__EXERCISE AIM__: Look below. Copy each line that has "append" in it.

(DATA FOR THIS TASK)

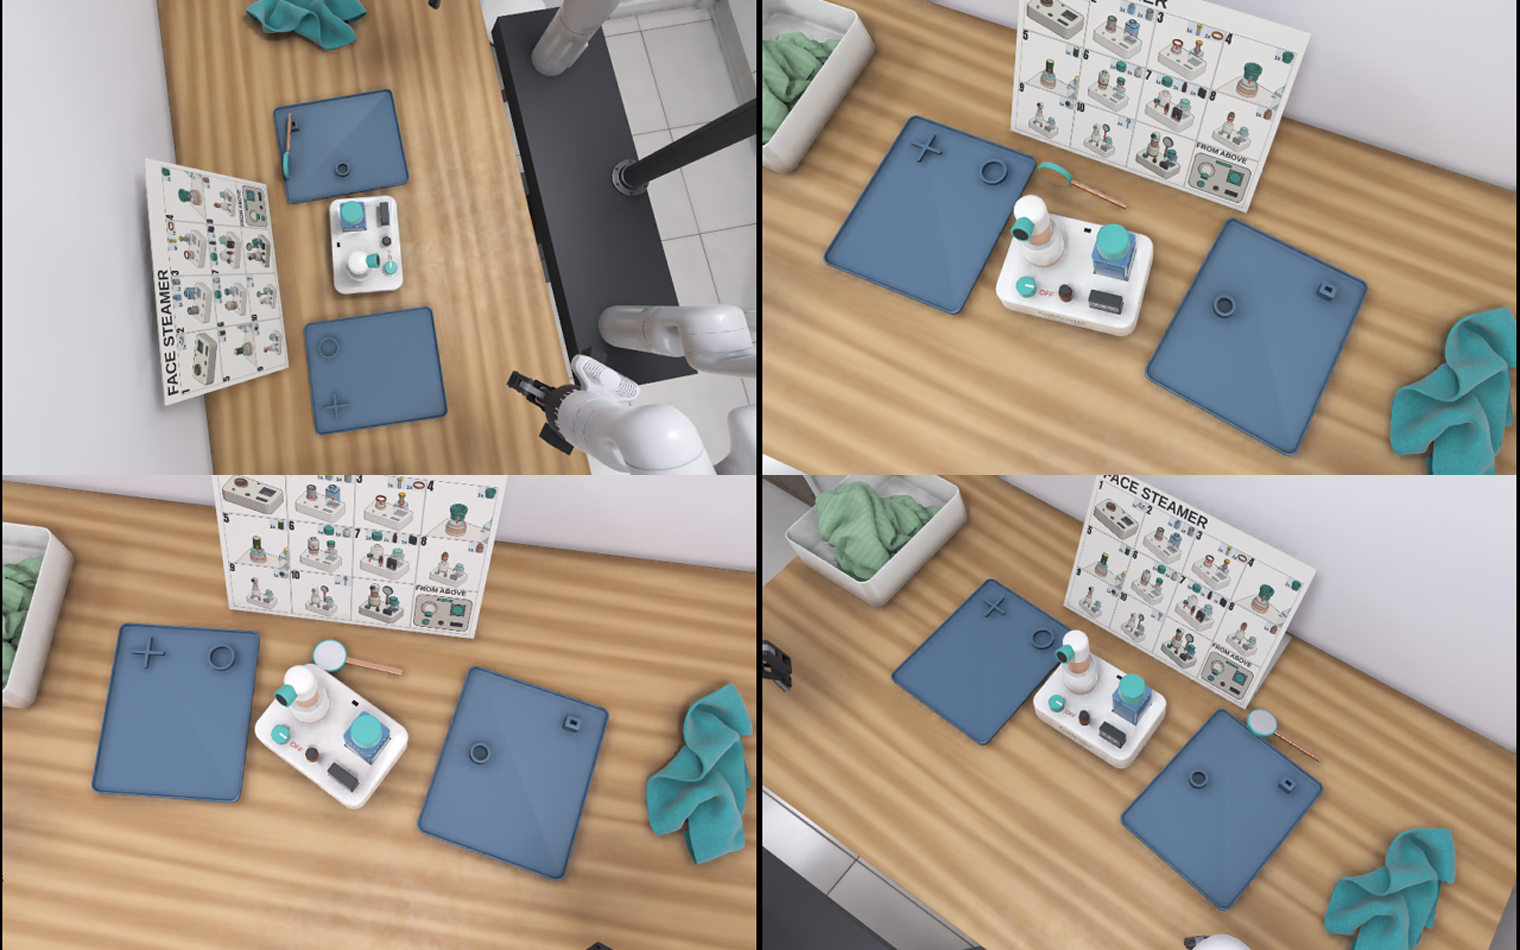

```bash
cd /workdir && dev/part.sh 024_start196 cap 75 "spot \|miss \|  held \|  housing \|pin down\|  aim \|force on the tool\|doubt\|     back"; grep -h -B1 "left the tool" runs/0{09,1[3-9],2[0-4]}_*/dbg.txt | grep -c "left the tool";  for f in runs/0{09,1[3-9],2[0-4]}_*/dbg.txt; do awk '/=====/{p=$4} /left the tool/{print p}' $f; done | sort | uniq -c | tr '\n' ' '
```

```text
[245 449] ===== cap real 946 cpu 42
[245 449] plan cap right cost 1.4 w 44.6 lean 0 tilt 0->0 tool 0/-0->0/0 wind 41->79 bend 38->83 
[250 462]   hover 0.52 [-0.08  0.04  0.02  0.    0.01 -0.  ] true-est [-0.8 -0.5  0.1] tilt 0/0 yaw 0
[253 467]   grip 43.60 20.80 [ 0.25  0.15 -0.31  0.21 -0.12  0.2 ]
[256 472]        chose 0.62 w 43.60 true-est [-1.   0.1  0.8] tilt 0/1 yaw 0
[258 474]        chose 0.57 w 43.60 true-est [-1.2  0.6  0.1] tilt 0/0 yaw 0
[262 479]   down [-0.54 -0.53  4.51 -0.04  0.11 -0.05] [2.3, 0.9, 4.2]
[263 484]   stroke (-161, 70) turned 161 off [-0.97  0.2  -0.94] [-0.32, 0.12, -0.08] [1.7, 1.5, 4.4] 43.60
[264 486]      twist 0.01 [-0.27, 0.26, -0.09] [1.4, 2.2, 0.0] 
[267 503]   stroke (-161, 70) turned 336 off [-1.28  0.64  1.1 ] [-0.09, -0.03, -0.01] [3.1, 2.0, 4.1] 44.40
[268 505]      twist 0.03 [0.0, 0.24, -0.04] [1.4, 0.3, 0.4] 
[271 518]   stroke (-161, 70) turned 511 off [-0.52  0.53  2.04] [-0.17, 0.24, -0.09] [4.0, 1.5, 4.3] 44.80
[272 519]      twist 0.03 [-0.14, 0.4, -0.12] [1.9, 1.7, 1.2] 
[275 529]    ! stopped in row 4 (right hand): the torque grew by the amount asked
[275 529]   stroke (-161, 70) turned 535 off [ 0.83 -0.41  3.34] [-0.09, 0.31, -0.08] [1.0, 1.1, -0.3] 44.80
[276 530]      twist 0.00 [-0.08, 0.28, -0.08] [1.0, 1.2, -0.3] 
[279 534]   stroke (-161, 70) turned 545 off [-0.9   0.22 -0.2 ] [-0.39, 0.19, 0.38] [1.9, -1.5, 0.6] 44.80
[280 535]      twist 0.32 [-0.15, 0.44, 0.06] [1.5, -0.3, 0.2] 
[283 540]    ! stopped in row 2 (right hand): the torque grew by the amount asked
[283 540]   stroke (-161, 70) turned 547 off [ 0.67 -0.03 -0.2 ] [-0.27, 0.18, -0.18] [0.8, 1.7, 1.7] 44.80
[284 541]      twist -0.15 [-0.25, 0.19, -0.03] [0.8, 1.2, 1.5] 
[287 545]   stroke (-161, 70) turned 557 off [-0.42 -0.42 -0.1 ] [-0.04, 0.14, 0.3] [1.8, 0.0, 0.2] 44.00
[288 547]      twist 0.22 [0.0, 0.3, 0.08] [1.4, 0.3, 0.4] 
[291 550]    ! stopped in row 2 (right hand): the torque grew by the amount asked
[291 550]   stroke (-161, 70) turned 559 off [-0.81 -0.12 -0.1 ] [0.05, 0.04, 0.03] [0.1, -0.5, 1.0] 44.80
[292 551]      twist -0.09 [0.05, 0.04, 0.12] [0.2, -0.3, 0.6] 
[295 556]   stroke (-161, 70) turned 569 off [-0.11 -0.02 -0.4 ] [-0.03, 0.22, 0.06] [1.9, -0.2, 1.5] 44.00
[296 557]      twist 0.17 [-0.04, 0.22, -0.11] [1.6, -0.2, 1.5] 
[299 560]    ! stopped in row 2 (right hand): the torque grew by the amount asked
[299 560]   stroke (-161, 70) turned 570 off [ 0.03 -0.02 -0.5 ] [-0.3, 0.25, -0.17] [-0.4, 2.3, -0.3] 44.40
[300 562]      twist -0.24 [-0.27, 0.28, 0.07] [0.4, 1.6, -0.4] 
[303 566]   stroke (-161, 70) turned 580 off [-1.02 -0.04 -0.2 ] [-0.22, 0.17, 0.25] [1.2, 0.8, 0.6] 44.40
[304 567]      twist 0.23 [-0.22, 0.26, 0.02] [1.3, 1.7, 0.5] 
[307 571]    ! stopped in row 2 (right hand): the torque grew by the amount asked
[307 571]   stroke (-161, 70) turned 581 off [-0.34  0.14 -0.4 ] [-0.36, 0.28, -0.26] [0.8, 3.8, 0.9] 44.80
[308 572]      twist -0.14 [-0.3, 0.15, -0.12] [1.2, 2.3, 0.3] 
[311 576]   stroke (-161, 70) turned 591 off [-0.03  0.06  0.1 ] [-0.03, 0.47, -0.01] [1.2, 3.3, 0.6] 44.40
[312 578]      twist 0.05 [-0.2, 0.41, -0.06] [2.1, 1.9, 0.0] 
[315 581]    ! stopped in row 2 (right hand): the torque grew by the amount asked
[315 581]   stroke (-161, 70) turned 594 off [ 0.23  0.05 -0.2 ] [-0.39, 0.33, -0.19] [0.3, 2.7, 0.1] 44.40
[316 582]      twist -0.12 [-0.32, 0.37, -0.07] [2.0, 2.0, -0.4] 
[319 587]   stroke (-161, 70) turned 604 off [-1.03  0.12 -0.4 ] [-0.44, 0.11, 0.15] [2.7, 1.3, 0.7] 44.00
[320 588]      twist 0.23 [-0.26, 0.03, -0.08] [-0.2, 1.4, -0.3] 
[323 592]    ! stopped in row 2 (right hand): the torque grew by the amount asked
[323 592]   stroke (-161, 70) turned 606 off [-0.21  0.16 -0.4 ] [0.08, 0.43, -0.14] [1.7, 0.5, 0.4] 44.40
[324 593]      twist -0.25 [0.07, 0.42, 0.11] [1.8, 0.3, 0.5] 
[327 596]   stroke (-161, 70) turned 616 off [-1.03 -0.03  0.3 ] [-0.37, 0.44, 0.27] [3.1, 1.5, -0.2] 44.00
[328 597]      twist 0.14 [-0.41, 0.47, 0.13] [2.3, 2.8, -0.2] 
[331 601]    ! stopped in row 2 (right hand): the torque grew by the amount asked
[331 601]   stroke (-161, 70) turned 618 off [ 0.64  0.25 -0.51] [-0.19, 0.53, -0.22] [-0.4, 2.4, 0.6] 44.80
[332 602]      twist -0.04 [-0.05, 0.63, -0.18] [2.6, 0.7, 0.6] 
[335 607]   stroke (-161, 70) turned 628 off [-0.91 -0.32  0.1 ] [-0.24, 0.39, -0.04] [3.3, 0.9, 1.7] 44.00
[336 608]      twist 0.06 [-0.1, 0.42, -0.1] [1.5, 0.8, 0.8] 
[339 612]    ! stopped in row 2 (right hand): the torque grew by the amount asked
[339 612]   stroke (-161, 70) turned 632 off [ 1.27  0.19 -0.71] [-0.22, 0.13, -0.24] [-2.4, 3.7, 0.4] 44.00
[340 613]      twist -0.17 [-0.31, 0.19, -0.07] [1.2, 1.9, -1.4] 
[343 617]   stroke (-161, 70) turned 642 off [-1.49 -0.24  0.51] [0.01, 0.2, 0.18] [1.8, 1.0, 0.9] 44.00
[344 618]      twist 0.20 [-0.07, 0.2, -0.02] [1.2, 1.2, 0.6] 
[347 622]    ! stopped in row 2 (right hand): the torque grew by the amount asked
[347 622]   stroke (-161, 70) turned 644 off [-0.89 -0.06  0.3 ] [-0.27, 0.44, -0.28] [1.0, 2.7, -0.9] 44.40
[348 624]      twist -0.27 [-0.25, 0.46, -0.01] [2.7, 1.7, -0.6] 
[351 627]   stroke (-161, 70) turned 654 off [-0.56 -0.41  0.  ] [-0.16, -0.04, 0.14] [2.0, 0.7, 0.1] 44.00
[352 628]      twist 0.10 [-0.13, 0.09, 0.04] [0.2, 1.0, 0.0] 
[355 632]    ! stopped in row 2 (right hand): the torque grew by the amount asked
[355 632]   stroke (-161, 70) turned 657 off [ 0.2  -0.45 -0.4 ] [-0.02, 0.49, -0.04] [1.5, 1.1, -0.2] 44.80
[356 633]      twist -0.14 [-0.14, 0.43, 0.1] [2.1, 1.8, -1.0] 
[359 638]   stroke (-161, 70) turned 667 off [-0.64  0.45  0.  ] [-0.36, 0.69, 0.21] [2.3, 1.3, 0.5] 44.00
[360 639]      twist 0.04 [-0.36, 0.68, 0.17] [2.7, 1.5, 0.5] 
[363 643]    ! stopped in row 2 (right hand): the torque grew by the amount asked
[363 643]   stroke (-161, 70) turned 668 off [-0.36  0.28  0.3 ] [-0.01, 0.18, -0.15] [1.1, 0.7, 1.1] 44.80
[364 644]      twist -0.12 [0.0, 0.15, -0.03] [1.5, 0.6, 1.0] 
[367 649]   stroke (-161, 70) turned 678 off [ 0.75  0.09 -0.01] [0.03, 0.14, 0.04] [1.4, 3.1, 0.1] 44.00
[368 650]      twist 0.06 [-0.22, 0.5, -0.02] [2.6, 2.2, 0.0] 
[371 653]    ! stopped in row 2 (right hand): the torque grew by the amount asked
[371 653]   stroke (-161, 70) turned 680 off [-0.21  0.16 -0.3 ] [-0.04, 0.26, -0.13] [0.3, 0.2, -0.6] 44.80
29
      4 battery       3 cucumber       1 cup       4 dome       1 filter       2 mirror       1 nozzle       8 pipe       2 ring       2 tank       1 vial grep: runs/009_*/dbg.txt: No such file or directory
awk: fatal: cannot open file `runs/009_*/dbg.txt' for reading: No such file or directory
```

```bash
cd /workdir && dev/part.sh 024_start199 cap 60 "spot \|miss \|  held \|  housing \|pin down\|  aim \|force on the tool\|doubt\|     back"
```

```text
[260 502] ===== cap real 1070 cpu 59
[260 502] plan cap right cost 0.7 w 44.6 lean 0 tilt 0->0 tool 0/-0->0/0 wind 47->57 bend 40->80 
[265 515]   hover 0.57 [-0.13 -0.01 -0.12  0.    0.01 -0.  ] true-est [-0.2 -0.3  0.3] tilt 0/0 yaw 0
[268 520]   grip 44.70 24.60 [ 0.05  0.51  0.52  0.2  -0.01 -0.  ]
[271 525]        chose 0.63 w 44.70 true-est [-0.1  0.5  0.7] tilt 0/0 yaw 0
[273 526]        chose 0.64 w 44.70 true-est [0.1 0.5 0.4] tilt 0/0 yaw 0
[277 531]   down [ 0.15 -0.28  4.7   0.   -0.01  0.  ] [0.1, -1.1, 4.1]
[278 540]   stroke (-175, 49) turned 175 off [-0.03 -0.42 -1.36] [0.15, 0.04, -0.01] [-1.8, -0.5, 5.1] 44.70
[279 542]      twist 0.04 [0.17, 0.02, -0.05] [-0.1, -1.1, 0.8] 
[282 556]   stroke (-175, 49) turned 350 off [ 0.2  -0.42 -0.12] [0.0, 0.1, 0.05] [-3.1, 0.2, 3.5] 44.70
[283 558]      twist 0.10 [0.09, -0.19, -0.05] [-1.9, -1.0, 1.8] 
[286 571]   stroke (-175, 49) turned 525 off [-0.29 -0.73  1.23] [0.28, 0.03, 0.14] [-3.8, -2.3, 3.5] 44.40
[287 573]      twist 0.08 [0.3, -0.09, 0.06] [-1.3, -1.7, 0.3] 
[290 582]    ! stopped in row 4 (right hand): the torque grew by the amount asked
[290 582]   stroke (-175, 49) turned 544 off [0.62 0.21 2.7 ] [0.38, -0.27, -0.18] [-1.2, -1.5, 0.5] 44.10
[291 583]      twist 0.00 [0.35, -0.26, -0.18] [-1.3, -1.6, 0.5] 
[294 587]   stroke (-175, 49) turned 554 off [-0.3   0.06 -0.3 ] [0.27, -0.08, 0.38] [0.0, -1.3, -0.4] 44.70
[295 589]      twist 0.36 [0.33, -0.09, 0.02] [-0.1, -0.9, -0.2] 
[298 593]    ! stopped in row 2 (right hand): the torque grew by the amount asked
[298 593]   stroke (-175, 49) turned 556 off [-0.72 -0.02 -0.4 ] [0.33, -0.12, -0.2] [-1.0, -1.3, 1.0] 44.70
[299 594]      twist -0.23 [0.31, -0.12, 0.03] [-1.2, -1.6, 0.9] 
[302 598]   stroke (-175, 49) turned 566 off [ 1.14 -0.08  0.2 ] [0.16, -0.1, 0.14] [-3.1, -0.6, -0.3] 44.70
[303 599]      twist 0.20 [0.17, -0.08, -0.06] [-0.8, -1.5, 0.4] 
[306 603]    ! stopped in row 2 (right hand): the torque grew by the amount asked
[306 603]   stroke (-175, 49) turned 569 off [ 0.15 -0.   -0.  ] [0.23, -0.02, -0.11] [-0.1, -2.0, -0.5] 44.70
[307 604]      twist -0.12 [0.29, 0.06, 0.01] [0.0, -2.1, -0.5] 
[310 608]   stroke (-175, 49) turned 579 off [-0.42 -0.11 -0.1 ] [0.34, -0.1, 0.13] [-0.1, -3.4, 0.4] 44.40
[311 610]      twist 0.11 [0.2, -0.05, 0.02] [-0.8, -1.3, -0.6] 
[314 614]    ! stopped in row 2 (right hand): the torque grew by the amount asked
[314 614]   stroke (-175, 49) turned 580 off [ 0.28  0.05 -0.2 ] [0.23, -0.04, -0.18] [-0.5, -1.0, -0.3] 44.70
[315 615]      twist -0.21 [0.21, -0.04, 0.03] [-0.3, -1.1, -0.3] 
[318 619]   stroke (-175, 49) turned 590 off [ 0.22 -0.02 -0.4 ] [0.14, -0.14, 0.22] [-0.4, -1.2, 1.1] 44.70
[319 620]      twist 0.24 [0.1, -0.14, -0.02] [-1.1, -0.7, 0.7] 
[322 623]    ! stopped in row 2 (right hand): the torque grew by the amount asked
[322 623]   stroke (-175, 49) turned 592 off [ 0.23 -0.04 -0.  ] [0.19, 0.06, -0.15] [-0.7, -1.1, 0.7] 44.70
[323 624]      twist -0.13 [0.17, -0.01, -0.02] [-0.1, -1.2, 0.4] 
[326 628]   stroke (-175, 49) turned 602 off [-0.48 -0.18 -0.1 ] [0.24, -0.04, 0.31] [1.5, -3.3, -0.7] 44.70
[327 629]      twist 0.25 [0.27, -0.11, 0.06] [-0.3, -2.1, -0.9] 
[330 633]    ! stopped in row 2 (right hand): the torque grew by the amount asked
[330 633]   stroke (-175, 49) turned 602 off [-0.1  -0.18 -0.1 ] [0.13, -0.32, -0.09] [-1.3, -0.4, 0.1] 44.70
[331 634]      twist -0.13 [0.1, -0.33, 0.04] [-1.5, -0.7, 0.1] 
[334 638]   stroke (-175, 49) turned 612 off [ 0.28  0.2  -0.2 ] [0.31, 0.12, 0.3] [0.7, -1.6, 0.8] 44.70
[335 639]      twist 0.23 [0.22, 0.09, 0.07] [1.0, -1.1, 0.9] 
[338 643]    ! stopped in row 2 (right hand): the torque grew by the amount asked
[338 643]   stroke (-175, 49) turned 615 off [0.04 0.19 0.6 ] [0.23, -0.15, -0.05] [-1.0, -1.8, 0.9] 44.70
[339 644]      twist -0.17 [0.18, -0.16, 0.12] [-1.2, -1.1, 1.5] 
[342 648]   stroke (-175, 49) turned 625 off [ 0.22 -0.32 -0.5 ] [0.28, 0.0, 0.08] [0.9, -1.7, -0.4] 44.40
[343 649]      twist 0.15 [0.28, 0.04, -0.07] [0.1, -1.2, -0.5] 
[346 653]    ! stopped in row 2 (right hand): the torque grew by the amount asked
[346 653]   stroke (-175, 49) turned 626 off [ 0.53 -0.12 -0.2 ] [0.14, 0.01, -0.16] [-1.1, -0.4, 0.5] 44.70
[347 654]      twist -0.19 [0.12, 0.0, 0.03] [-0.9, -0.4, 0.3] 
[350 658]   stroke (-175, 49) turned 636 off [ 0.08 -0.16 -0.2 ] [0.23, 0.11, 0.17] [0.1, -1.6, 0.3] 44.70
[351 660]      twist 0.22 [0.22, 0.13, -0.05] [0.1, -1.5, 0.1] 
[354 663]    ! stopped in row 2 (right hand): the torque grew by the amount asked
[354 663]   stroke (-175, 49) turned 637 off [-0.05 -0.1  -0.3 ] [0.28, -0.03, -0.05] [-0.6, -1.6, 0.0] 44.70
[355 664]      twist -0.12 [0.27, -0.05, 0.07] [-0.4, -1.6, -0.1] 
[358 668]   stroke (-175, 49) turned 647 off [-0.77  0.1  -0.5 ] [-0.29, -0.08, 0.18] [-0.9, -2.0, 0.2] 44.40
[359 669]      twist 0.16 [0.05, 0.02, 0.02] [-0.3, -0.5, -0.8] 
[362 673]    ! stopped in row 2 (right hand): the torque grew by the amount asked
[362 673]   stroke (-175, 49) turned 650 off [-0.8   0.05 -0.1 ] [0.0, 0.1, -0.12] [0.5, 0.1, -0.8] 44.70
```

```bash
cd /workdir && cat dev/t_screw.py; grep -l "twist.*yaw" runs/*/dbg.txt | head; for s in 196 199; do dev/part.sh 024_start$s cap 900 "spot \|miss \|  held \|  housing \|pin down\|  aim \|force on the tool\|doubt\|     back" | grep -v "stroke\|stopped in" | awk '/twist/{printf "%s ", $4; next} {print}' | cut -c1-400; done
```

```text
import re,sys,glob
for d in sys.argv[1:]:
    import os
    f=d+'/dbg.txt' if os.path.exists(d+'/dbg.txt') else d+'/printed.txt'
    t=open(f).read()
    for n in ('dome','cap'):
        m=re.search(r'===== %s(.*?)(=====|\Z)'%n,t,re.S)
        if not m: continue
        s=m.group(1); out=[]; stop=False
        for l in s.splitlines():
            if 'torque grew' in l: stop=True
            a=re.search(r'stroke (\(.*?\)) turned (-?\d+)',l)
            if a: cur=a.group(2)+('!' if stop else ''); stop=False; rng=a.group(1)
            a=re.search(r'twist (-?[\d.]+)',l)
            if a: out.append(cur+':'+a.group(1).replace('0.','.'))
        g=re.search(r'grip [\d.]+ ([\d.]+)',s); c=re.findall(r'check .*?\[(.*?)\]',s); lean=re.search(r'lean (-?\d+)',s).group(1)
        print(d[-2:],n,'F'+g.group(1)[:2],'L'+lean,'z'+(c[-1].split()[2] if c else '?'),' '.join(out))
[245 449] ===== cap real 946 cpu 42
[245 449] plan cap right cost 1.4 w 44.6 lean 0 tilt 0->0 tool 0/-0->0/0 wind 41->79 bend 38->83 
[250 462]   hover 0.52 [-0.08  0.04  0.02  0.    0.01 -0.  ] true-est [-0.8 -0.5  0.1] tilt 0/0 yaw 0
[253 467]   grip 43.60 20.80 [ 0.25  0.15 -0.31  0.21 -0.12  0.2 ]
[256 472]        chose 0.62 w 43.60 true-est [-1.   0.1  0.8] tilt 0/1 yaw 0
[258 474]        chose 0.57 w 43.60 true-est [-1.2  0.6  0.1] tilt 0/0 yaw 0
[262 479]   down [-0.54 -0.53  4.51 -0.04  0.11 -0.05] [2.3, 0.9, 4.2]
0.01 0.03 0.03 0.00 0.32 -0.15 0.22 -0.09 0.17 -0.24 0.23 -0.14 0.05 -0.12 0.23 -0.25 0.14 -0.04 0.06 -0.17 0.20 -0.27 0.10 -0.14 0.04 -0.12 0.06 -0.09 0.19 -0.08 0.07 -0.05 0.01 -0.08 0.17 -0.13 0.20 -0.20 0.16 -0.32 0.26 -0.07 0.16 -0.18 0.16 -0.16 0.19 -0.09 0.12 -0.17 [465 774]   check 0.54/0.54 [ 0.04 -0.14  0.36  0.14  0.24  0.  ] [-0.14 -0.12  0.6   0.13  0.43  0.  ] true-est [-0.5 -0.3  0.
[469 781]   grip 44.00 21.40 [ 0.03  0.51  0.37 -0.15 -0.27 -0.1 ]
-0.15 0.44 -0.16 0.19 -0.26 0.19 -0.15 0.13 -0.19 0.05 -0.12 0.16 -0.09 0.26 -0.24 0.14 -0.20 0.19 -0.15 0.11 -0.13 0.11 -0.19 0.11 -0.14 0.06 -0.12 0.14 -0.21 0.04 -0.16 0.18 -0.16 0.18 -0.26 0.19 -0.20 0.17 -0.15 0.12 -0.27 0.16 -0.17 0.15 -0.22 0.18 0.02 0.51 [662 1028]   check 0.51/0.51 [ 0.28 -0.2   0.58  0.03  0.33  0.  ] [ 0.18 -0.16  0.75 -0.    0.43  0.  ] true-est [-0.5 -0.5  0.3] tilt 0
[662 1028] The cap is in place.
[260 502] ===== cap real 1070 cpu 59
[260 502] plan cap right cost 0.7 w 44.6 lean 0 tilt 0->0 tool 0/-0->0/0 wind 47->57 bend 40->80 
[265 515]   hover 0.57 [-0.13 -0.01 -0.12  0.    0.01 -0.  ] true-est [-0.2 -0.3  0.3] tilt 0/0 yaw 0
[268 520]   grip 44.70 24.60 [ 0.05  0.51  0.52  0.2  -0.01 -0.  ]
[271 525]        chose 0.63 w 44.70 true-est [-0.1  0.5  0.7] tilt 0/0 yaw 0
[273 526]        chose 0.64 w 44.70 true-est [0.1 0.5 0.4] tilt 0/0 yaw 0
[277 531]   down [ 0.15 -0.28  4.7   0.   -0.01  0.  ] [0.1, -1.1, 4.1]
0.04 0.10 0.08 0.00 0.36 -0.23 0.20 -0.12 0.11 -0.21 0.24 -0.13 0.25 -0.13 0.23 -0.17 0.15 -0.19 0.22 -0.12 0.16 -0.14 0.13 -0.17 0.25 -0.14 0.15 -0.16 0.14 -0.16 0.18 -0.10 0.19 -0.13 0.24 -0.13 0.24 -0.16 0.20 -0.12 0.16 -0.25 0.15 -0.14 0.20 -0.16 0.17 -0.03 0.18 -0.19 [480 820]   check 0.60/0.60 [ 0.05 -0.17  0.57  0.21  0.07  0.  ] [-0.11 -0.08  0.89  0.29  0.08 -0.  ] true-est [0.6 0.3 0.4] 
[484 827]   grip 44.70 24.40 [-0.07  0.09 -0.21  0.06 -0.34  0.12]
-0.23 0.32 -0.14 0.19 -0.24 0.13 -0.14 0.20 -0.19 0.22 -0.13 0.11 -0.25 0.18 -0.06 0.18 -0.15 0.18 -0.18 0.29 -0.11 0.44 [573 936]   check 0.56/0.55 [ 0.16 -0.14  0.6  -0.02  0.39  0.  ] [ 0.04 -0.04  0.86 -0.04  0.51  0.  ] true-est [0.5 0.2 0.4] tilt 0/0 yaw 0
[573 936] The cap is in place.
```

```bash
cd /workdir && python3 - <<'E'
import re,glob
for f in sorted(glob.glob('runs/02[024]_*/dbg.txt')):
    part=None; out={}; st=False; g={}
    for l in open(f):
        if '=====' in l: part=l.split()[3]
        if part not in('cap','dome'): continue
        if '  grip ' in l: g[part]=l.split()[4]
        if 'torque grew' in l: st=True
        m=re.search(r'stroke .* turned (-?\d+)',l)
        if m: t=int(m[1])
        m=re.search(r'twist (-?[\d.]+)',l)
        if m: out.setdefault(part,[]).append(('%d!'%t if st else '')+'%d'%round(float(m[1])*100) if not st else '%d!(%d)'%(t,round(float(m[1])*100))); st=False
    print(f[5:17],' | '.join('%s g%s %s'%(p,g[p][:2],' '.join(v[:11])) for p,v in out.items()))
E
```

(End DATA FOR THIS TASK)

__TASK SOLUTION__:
            if a: out.append(cur+':'+a.group(1).replace('0.','.'))
        if m: out.setdefault(part,[]).append(('%d!'%t if st else '')+'%d'%round(float(m[1])*100) if not st else '%d!(%d)'%(t,round(float(m[1])*100))); st=False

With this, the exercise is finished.